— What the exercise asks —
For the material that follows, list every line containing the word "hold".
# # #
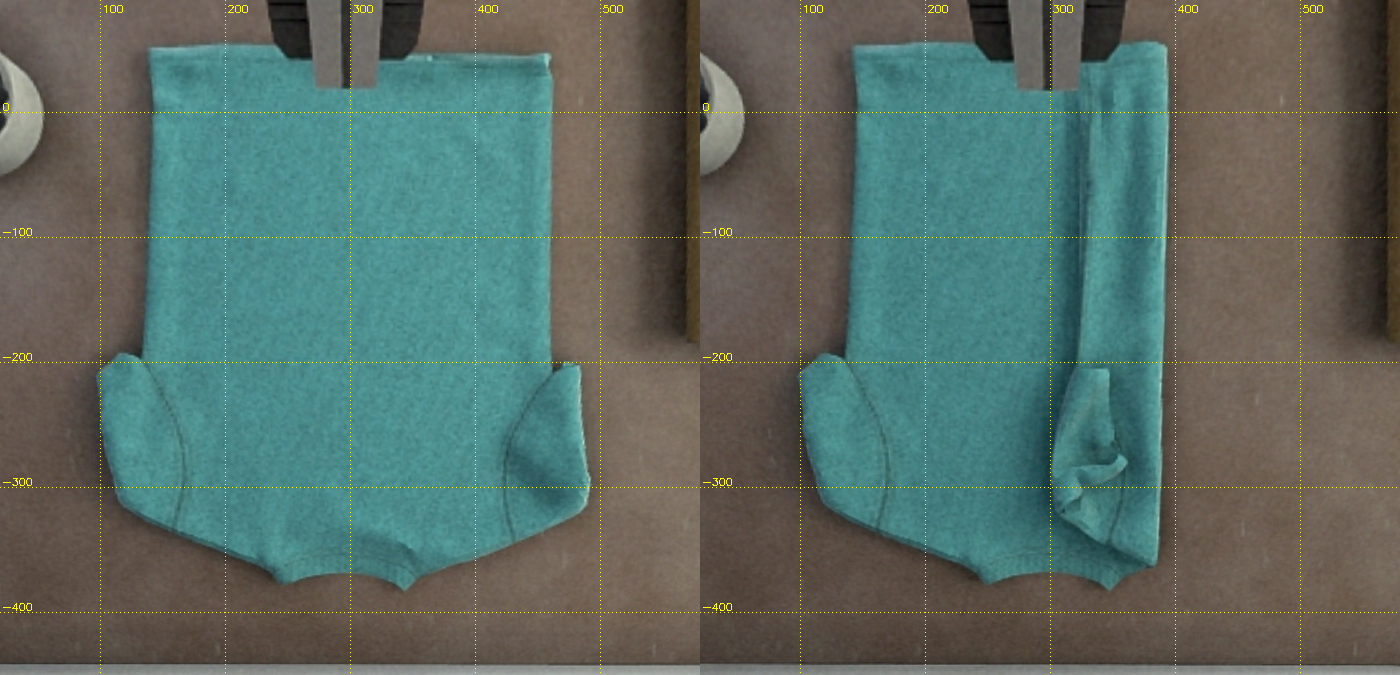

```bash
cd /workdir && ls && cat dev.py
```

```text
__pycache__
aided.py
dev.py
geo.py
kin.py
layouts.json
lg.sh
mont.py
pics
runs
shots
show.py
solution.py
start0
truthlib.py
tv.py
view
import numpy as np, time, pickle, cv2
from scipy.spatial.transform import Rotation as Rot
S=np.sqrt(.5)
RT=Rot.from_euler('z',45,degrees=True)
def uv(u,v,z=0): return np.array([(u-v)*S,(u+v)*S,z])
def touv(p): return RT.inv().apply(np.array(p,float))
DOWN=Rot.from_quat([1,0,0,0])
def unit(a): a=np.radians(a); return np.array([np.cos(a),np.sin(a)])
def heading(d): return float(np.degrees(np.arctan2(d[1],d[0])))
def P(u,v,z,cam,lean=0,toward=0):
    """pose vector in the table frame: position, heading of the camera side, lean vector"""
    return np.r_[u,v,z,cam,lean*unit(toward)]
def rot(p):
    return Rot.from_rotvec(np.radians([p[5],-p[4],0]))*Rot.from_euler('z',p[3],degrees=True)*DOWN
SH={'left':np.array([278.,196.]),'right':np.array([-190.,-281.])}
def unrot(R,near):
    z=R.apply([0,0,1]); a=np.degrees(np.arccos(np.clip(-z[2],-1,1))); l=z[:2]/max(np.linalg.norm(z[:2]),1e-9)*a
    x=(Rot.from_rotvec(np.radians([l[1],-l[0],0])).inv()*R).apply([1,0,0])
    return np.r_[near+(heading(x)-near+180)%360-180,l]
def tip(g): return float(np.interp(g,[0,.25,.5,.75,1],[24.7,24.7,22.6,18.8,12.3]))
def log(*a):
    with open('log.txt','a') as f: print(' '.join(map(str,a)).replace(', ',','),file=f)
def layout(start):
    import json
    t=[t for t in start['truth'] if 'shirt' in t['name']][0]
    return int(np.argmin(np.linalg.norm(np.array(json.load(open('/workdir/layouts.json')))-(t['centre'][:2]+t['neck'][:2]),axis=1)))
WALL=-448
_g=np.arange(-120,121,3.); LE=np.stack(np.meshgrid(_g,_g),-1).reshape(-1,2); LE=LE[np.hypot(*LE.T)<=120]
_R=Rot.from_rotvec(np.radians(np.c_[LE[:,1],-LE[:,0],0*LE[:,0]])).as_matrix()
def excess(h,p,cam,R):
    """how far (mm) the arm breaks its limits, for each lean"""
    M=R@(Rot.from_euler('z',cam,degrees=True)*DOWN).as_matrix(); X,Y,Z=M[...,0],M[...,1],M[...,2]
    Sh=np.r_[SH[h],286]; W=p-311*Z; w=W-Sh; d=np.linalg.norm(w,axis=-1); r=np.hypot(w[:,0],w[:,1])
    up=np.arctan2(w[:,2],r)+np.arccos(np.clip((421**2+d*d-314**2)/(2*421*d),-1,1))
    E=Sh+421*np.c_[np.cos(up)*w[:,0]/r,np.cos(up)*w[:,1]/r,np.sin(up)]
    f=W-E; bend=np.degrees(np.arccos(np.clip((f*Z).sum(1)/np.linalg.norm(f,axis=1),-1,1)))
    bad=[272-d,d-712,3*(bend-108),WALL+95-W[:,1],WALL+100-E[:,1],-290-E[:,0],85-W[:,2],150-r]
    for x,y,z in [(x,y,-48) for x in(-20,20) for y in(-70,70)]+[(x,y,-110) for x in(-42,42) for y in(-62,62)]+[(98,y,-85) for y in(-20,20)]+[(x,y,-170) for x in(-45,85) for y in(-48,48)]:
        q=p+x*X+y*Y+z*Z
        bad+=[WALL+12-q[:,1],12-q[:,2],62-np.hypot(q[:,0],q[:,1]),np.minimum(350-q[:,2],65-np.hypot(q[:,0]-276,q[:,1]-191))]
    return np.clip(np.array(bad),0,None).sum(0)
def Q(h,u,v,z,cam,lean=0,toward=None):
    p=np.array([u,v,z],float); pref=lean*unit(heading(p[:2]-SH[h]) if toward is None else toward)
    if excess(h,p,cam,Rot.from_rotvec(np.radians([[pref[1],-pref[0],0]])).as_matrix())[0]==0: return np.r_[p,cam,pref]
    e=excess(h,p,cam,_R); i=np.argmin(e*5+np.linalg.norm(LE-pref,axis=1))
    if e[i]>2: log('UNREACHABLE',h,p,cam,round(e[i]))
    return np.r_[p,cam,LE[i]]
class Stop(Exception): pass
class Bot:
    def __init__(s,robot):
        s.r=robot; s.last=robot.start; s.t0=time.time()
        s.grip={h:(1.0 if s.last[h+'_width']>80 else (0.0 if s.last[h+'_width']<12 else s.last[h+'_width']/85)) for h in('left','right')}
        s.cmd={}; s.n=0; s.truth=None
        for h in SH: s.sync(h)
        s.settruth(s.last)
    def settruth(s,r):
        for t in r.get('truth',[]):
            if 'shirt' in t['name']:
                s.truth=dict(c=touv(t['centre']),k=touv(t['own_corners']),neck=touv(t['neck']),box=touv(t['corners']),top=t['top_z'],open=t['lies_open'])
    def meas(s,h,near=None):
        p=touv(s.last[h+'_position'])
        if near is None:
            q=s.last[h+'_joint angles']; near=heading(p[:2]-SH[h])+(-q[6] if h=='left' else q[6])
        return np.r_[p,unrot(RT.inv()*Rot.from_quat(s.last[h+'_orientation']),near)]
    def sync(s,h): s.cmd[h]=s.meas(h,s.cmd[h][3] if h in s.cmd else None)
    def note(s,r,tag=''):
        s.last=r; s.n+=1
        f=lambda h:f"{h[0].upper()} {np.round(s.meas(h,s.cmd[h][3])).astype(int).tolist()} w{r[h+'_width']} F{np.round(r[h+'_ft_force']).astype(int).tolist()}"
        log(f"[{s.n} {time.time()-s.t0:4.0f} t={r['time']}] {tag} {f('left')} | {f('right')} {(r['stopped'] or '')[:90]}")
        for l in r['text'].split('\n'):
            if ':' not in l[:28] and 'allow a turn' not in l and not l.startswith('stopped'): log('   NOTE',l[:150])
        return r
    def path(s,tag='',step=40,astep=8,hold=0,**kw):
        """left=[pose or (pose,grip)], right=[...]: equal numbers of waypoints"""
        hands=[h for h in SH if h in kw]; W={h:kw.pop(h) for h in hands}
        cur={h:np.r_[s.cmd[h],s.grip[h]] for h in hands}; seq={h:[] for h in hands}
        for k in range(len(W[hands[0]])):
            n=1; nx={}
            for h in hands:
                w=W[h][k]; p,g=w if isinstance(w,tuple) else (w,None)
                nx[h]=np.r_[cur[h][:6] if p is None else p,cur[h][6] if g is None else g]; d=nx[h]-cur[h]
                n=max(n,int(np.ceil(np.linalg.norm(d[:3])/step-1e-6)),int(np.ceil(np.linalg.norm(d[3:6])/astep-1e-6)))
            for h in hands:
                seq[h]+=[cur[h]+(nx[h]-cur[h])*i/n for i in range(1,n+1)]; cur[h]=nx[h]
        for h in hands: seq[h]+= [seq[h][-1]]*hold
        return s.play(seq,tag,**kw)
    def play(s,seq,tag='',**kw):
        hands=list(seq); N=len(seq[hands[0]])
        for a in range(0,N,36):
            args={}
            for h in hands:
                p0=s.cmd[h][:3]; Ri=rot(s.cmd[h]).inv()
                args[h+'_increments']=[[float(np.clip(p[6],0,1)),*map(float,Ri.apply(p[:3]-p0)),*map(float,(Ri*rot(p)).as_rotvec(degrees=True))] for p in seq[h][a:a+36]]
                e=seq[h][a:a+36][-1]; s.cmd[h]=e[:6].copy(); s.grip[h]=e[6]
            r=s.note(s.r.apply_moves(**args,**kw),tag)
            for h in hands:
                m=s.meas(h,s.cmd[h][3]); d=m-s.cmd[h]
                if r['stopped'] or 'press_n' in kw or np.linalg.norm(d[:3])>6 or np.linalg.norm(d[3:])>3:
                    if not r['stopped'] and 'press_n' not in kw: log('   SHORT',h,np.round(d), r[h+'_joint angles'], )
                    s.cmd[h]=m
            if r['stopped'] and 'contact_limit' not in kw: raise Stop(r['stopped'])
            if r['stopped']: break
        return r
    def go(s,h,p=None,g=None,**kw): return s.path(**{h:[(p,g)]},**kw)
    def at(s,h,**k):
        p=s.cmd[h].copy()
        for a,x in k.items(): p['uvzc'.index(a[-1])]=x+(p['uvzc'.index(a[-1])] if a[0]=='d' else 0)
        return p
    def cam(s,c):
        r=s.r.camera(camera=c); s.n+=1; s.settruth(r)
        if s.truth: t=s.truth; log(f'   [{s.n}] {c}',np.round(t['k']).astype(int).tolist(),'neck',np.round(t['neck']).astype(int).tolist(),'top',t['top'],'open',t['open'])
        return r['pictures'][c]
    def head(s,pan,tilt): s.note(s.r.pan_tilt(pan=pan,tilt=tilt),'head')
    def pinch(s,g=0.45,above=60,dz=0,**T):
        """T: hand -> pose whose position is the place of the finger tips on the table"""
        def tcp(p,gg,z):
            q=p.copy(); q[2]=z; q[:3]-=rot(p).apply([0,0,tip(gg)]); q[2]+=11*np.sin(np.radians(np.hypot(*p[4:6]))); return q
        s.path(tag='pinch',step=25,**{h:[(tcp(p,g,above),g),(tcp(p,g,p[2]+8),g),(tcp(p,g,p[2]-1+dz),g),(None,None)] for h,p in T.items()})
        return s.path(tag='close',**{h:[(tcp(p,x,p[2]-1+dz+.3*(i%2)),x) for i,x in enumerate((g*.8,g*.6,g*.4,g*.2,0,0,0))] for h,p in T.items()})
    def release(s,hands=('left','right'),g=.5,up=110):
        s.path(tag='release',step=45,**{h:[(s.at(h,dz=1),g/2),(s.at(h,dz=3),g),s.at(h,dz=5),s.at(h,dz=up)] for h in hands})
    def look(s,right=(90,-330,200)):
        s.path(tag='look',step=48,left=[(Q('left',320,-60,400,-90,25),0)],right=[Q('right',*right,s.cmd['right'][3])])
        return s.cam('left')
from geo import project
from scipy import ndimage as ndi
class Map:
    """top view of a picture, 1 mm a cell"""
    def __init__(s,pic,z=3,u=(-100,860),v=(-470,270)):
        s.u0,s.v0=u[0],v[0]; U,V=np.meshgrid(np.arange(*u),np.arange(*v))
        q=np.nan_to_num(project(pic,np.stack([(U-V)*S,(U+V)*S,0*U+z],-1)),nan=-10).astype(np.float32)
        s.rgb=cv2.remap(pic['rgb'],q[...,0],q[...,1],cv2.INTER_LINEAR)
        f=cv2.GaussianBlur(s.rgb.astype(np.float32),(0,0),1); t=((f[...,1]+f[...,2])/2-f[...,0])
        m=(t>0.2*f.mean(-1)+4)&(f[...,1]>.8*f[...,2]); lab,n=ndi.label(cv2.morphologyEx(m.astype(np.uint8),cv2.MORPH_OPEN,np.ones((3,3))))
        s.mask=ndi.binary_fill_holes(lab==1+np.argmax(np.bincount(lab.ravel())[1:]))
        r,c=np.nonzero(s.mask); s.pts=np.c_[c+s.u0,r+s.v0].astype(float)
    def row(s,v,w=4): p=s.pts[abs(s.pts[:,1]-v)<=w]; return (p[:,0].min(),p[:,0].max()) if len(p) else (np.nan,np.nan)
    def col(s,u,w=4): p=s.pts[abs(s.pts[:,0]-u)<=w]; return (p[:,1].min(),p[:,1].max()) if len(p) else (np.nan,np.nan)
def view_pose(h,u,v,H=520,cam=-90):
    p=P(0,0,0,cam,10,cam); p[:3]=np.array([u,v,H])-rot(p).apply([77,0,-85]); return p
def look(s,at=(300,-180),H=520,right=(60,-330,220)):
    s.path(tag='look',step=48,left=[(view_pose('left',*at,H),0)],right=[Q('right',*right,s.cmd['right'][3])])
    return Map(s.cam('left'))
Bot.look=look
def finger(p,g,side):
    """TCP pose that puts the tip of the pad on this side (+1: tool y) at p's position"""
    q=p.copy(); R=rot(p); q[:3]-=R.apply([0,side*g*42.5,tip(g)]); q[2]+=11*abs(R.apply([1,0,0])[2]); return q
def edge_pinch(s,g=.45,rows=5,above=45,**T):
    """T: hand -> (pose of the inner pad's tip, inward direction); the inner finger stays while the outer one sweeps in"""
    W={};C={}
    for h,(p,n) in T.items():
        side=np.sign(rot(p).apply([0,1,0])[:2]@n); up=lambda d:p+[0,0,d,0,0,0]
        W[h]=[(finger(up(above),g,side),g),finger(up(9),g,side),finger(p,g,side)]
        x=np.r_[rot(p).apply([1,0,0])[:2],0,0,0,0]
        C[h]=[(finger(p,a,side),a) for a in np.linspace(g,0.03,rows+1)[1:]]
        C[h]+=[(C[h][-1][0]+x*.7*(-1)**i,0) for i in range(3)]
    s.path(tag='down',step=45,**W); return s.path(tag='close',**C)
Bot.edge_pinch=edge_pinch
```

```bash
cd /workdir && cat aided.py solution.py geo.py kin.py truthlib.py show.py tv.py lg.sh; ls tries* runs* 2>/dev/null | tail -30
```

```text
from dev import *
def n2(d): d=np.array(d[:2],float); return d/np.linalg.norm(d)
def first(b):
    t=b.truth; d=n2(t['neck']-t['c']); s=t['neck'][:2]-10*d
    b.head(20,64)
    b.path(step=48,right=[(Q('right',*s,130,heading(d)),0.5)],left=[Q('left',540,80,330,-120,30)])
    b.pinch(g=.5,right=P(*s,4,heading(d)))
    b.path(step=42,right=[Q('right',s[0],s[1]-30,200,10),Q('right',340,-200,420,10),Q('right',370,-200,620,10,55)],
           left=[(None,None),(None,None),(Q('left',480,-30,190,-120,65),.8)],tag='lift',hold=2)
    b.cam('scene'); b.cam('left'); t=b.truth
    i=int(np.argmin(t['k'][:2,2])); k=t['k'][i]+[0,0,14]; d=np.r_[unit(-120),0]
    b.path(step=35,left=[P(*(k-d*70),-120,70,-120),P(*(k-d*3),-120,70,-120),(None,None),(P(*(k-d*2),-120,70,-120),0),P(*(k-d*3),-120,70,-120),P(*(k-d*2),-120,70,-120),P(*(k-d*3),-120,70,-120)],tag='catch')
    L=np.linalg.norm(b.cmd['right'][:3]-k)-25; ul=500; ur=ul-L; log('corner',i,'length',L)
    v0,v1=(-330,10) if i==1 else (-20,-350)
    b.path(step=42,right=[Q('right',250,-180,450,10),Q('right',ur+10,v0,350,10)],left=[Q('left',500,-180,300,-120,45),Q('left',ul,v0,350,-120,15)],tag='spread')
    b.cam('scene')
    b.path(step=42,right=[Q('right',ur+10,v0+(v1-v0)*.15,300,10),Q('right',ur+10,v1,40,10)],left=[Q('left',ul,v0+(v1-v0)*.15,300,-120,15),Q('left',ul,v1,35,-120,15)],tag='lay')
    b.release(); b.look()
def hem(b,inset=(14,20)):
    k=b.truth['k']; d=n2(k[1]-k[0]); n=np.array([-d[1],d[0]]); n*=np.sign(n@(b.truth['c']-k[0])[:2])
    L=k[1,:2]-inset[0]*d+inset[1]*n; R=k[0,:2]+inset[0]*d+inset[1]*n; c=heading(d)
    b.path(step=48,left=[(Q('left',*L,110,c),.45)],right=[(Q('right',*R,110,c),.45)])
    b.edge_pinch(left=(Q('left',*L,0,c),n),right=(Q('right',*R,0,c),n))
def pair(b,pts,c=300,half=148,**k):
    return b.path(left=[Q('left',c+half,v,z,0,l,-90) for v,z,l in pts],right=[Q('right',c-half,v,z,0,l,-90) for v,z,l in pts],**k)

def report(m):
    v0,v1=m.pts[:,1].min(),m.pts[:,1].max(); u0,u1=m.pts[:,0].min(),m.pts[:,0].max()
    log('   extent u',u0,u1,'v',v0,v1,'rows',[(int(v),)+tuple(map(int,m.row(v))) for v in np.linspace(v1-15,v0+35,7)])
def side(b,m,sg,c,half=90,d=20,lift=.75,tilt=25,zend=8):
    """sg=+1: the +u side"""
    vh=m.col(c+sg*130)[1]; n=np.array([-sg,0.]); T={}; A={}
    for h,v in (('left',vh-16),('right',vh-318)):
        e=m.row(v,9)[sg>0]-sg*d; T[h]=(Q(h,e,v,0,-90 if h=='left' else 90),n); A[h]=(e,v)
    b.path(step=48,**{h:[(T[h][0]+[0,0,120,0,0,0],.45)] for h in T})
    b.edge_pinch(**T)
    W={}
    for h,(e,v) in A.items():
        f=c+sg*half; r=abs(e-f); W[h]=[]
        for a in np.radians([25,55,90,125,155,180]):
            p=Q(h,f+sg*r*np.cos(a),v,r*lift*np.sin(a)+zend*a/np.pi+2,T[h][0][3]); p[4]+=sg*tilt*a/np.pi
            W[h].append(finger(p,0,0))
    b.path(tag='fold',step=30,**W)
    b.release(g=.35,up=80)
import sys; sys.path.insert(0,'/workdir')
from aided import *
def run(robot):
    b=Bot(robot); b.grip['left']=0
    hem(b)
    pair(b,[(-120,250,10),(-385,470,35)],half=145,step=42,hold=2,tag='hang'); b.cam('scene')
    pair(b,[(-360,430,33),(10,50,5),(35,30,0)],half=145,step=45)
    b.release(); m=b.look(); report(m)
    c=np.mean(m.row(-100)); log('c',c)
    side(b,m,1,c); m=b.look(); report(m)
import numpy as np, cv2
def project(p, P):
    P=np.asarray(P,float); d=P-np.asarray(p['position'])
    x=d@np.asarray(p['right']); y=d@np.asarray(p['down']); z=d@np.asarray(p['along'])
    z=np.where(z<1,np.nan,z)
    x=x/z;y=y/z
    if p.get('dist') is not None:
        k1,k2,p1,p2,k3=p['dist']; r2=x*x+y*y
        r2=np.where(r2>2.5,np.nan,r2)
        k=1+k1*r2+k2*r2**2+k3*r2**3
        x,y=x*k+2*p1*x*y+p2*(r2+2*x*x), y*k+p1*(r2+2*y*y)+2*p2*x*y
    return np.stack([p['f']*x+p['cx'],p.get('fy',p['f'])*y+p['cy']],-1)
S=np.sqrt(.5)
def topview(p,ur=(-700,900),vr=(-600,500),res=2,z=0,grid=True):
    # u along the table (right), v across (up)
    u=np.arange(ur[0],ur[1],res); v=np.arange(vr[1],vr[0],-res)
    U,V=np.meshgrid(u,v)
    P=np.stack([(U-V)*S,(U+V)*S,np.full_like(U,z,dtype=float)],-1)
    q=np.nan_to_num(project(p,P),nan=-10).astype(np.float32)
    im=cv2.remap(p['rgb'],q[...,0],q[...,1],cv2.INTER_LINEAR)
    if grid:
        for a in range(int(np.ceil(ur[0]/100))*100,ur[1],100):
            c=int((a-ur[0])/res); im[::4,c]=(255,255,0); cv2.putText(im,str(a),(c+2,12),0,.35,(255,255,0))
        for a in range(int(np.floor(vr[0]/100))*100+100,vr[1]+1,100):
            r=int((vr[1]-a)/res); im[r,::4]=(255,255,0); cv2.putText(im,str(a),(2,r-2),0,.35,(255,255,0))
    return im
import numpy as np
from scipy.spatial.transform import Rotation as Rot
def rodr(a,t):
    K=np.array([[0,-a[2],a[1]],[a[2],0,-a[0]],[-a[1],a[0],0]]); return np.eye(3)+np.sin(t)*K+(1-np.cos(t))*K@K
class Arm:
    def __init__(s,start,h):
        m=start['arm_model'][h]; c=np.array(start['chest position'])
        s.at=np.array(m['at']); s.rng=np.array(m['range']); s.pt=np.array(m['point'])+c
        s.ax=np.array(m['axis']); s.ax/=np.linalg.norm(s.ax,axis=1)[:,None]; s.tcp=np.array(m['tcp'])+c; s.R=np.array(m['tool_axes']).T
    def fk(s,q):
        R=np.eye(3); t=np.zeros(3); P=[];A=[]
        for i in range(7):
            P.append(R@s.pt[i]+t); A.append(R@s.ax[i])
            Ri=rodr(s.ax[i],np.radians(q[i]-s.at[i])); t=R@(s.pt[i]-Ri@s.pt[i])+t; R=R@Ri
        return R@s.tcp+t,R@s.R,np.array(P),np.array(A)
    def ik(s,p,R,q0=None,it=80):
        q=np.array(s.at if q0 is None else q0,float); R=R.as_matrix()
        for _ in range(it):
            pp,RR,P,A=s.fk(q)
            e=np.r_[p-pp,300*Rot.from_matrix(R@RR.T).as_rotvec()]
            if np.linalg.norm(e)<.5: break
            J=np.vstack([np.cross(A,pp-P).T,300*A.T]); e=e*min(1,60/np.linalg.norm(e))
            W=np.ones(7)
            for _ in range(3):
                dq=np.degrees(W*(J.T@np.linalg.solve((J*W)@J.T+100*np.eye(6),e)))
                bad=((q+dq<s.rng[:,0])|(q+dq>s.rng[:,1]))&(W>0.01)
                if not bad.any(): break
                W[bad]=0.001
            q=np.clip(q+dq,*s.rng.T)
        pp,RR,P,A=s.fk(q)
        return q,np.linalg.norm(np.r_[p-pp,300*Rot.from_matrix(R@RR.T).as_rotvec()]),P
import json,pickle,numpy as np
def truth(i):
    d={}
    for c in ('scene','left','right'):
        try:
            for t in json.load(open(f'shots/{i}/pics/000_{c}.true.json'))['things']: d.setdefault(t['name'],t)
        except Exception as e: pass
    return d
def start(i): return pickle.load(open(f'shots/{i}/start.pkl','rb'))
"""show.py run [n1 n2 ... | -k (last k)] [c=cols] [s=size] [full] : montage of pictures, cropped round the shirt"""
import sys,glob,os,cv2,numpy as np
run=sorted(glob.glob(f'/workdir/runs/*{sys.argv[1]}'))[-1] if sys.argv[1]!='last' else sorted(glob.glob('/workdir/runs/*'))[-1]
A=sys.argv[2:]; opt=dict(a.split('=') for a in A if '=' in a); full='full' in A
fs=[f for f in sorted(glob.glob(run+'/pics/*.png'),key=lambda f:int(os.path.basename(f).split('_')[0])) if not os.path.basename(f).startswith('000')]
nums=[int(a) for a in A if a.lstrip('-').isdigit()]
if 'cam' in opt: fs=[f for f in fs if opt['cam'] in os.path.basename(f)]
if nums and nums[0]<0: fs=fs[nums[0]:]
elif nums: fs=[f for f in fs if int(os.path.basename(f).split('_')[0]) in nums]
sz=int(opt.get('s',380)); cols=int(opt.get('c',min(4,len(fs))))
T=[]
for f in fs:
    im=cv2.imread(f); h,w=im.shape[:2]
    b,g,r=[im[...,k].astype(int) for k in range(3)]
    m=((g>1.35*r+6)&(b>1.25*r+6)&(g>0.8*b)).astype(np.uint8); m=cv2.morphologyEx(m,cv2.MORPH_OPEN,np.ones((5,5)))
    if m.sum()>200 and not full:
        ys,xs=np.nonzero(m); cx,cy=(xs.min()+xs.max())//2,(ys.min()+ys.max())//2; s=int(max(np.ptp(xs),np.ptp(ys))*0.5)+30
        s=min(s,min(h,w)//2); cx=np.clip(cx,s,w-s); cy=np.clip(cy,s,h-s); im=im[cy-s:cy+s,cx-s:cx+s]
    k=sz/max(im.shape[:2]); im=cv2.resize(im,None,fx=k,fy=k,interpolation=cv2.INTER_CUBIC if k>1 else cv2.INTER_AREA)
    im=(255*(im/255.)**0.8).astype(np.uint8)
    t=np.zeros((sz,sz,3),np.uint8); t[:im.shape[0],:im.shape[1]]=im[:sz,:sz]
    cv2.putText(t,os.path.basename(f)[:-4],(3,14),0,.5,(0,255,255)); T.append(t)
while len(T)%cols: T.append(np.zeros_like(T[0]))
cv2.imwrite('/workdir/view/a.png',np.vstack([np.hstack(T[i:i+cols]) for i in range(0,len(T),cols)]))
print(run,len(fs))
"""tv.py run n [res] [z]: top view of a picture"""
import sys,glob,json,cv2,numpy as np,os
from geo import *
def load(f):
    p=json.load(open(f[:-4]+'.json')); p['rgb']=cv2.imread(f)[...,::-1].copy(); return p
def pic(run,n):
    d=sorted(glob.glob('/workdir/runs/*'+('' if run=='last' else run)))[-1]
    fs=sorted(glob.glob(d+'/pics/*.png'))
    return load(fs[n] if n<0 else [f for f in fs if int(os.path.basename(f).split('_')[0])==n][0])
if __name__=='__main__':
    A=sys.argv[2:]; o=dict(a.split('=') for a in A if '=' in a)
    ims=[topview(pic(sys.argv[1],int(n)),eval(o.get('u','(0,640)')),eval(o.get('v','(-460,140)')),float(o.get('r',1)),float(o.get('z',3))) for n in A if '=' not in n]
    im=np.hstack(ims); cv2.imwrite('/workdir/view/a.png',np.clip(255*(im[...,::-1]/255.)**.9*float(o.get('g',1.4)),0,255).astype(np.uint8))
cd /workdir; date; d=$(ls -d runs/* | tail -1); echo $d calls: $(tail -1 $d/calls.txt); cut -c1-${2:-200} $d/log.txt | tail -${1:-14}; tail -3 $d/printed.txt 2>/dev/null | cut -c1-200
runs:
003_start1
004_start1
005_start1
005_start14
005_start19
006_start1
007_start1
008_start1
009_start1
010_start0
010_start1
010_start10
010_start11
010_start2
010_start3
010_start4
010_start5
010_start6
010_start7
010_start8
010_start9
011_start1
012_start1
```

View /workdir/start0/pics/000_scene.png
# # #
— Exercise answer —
    def path(s,tag='',step=40,astep=8,hold=0,**kw):
        for h in hands: seq[h]+= [seq[h][-1]]*hold
           left=[(None,None),(None,None),(Q('left',480,-30,190,-120,65),.8)],tag='lift',hold=2)
    pair(b,[(-120,250,10),(-385,470,35)],half=145,step=42,hold=2,tag='hang'); b.cam('scene')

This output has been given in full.